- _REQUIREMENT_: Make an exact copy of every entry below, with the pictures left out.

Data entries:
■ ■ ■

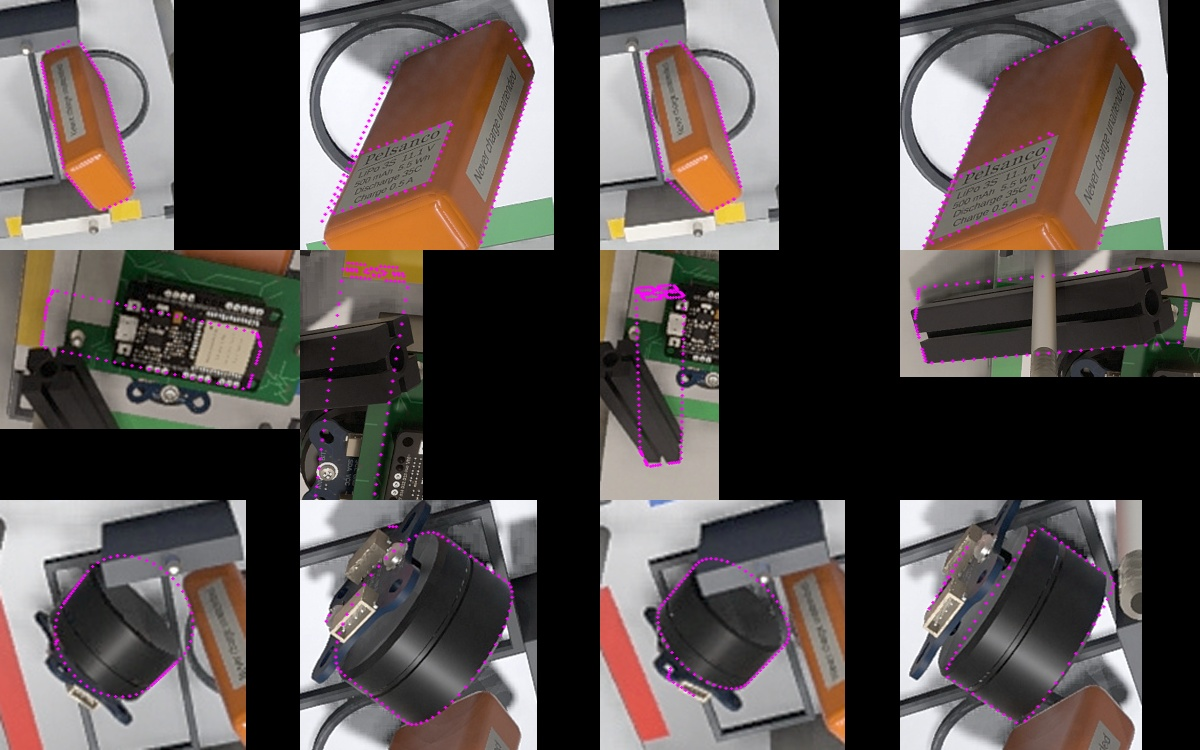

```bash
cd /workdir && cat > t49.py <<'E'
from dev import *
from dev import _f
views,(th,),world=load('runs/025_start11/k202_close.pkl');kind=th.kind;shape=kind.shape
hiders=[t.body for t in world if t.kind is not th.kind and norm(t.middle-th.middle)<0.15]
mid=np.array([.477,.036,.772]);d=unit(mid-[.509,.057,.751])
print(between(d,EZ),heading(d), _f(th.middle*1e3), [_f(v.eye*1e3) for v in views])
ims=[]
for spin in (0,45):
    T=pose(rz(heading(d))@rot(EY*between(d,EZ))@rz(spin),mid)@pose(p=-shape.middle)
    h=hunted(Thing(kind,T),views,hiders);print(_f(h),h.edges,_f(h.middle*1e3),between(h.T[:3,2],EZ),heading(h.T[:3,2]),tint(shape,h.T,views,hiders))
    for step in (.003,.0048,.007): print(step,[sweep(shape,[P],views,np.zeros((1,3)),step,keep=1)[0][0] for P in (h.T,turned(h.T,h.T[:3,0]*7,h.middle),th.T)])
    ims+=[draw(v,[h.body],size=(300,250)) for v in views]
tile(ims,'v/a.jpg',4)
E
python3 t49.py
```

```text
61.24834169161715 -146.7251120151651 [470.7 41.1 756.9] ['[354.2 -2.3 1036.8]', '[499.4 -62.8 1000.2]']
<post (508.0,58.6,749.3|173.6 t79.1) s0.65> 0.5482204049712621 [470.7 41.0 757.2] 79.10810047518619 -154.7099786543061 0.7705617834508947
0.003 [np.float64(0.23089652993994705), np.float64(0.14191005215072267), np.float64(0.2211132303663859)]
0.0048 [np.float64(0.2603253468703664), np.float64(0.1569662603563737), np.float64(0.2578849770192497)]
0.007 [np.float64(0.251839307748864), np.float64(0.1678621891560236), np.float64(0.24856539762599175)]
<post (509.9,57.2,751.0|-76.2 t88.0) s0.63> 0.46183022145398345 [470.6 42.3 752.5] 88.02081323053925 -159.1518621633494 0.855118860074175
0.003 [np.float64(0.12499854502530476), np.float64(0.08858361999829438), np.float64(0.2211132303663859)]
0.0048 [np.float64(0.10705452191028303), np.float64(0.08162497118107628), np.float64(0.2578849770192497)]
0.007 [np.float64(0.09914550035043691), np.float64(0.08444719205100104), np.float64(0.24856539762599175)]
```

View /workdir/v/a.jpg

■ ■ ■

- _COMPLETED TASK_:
```bash
cd /workdir && cat > t49.py <<'E'
from dev import *
from dev import _f
views,(th,),world=load('runs/025_start11/k202_close.pkl');kind=th.kind;shape=kind.shape
hiders=[t.body for t in world if t.kind is not th.kind and norm(t.middle-th.middle)<0.15]
mid=np.array([.477,.036,.772]);d=unit(mid-[.509,.057,.751])
print(between(d,EZ),heading(d), _f(th.middle*1e3), [_f(v.eye*1e3) for v in views])
ims=[]
for spin in (0,45):
    T=pose(rz(heading(d))@rot(EY*between(d,EZ))@rz(spin),mid)@pose(p=-shape.middle)
    h=hunted(Thing(kind,T),views,hiders);print(_f(h),h.edges,_f(h.middle*1e3),between(h.T[:3,2],EZ),heading(h.T[:3,2]),tint(shape,h.T,views,hiders))
    for step in (.003,.0048,.007): print(step,[sweep(shape,[P],views,np.zeros((1,3)),step,keep=1)[0][0] for P in (h.T,turned(h.T,h.T[:3,0]*7,h.middle),th.T)])
    ims+=[draw(v,[h.body],size=(300,250)) for v in views]
tile(ims,'v/a.jpg',4)
E
python3 t49.py
```

```text
61.24834169161715 -146.7251120151651 [470.7 41.1 756.9] ['[354.2 -2.3 1036.8]', '[499.4 -62.8 1000.2]']
<post (508.0,58.6,749.3|173.6 t79.1) s0.65> 0.5482204049712621 [470.7 41.0 757.2] 79.10810047518619 -154.7099786543061 0.7705617834508947
0.003 [np.float64(0.23089652993994705), np.float64(0.14191005215072267), np.float64(0.2211132303663859)]
0.0048 [np.float64(0.2603253468703664), np.float64(0.1569662603563737), np.float64(0.2578849770192497)]
0.007 [np.float64(0.251839307748864), np.float64(0.1678621891560236), np.float64(0.24856539762599175)]
<post (509.9,57.2,751.0|-76.2 t88.0) s0.63> 0.46183022145398345 [470.6 42.3 752.5] 88.02081323053925 -159.1518621633494 0.855118860074175
0.003 [np.float64(0.12499854502530476), np.float64(0.08858361999829438), np.float64(0.2211132303663859)]
0.0048 [np.float64(0.10705452191028303), np.float64(0.08162497118107628), np.float64(0.2578849770192497)]
0.007 [np.float64(0.09914550035043691), np.float64(0.08444719205100104), np.float64(0.24856539762599175)]
```

View /workdir/v/a.jpg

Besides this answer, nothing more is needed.